Holland v. Information Commissioner & University of East Anglia, First Tier Tribunal, 29 April 2013 – read judgment
In 2009 someone hacked into e-mails belonging to the Climate Research Unit at UEA and leaked them widely. Climate change sceptics whooped with delight because they thought that the e-mails showed attempts to suppress or gerrymander climate data (see e.g. this example from James Delingpole with some of the ticklish e-mails, and for more background, less tendentiously put, my post on an earlier UEA case). And the CRU data was important; it had made its way into the highly influential IPCC reports.
UEA understandably thought that something needed doing in response to the leaks, and commissioned an inquiry, the Independent Climate Change E-mail Review. ICCER reported in 2010: see here for the report and here for a short summary. ICCER concluded that there had not been any systematic manipulation of data, though there had been a lack of openness by CRU in dealing with requests for information.
This recent decision concerns a campaigner’s efforts to get copies of the working papers of the Review. The First Tier Tribunal (as the Information Commissioner before it) refused to order UEA to produce them. UEA did not “hold” them, ICCER did. And ICCER was not a public authority capable of being ordered to produce them.
This is not the first time, by any means, that the UEA came across the Environment Information Regulations (EIR) – derived from the Aarhus Convention and the EU Directive on public access to environmental information. When the leaks occurred, a lot of requests for further information were put in (105 in 2009 alone) and some of the criticism of UEA in ICCER’s report was about how the UEA responded to these requests. More recently, the Information Commissioner published a ruling telling CRU to release some weather data it had put together from all over the world.
This time, the issue was simple to state, though not so simple to answer. UEA commissioned the Review. The Review held information. But did UEA “hold’ that information?
The question is set by reg.3(2) of the EIR: information was held by a public authority if it is in the authority’s possession and has been produced or received by the authority, or is held by another person on behalf of the authority. It matters, of course, because if ICCER held it on its (ICCER’s) own behalf, UEA could not be ordered to release it up to third party requests.
There is a certain amount of learning on this test, helpfully set out at - of the ruling. The test is not whether the public authority controls or possesses or owns the information in question, simply whether it “holds” it – an ordinary English word.
The appellant’s case was pretty uncompromising:
the ICCER was a sham, and that it was always under the control of the UEA, and that it was set up to exculpate its scientists of any criminal offences and protect its reputation.
He pointed to one of the Review team being an ex-UEA academic (there for 18 years), and the way in which the appellant’s submission had been redacted (to avoid defamatory material, said ICCER). So, the appellant argued, the ICCER held them for UEA, and the documents could be obtained from UEA.
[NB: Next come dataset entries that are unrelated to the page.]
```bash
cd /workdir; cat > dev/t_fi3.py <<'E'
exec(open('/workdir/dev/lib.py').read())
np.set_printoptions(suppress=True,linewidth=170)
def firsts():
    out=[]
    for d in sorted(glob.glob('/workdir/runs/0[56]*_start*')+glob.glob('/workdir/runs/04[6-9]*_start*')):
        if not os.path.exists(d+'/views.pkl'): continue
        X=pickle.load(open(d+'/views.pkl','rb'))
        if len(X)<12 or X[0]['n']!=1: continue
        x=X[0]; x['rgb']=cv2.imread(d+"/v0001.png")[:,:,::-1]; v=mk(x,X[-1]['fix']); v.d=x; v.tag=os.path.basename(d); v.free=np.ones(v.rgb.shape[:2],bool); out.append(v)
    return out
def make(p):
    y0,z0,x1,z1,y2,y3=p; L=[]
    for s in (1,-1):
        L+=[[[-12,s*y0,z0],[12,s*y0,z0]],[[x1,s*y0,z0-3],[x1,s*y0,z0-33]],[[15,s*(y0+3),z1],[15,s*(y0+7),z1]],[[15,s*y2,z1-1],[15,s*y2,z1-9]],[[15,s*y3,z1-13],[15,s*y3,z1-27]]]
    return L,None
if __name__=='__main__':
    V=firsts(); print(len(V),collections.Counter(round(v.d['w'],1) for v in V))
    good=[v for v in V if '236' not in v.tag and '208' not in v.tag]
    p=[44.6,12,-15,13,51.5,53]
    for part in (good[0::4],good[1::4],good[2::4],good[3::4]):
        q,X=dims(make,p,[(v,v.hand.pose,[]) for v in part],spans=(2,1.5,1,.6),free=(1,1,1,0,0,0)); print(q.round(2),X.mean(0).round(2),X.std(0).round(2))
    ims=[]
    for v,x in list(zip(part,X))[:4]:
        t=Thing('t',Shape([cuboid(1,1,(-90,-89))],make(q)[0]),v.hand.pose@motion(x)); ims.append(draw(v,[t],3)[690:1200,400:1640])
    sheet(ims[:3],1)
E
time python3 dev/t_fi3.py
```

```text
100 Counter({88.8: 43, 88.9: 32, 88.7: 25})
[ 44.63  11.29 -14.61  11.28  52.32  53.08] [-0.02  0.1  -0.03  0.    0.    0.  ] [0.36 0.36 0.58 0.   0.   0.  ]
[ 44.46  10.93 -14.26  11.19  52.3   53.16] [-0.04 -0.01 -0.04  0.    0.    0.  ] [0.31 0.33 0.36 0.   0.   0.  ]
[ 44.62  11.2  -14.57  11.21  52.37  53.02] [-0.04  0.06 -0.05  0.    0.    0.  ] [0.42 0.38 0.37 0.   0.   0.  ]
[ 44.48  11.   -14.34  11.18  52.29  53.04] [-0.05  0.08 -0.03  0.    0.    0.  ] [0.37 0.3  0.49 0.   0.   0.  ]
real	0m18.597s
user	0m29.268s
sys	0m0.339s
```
The Information Commissioner and UEA rejected this. The whole purpose of the inquiry was an independent review of the e-mail saga and it was set up so that its chair (Sir Muir Russell, ex civil servant and Glasgow University Vice-Chancellor) could decide exactly how to run it. He chose the team, and then went about directing the Review.
This account was accepted by the FTT. They heard evidence from Sir Muir and Professor Edward Acton, the Vice-Chancellor of UEA, and it is evident that they were cross-examined hard on the sham/whitewash theory. The FTT did think it surprising that there was no written contract between UEA and Sir Muir, which might have been expected to explain the basis upon which the documentation was held after completion of the review – this was despite Sir Muir having his own lawyers in place. Equally, the FTT thought it may have been unwise to appoint the ex-UEA academic as part of the reviewing team. But there was ultimately no evidence that the ICCER was effectively controlled by UEA, and hence ICCER (in effect Sir Muir) held the documents, and UEA did not.
It is a little odd that a public authority can commission an inquiry of this sort, pay for it, and use its results, in this case, broadly to clear its name, and then not be able to produce documents which, had the inquiry been internal, it would have been required to produce to the requester. The appellant put it thus:
a public authority can simply outsource any embarrassing environmental matters to casual employees and private companies who might do the authorities’ bidding and then destroy any inconvenient information that the authority wishes to ignore.
Well, no, it cannot, or it can only do so without being subject to the EIRs where the inquiry is truly independent of the public authority. And if the inquiry is not truly independent of the public authority, it will not have the credibility which it needs.
So the FTT dismissed the appeal as matters then stood. But they were not entirely happy that things should always remain as they are. Their parting shot was
It may be that the information should be held by the UEA and there may be good reason why, barring anything provided in confidence, the information should be passed to the UEA to form part of its historical records. Were that to happen, then in the future, the information may be held by the UEA.
The irony was not lost on them that the UEA witness was a historian by specialism who would ordinarily have been deeply interested in how documents would be kept and dealt with after completion of the review.